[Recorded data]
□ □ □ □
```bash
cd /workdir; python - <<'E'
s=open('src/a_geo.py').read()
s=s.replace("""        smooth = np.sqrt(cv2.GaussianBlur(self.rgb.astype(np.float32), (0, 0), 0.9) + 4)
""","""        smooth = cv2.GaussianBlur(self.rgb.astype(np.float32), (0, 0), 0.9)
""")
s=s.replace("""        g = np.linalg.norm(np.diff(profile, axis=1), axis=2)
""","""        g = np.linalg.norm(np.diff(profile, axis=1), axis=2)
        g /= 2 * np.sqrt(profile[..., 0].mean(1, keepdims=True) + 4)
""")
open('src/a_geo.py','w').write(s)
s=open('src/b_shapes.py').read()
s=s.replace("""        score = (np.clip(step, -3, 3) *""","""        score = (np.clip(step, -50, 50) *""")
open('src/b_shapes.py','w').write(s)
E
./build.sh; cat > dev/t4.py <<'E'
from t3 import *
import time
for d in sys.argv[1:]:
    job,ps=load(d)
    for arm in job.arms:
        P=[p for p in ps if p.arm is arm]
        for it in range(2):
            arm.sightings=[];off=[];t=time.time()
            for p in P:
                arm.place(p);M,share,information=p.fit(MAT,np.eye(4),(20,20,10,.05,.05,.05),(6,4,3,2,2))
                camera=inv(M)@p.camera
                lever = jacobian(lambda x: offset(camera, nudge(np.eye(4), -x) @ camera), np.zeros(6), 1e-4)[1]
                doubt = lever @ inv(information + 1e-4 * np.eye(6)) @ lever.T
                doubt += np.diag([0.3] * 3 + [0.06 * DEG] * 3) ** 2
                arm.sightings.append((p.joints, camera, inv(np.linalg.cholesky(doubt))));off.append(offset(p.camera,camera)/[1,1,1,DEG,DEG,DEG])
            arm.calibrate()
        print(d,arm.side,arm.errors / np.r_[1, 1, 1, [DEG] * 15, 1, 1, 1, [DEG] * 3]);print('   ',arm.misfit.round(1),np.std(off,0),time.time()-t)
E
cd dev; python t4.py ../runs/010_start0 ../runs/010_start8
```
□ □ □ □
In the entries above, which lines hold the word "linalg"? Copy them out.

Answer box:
s=s.replace("""        g = np.linalg.norm(np.diff(profile, axis=1), axis=2)
""","""        g = np.linalg.norm(np.diff(profile, axis=1), axis=2)
                arm.sightings.append((p.joints, camera, inv(np.linalg.cholesky(doubt))));off.append(offset(p.camera,camera)/[1,1,1,DEG,DEG,DEG])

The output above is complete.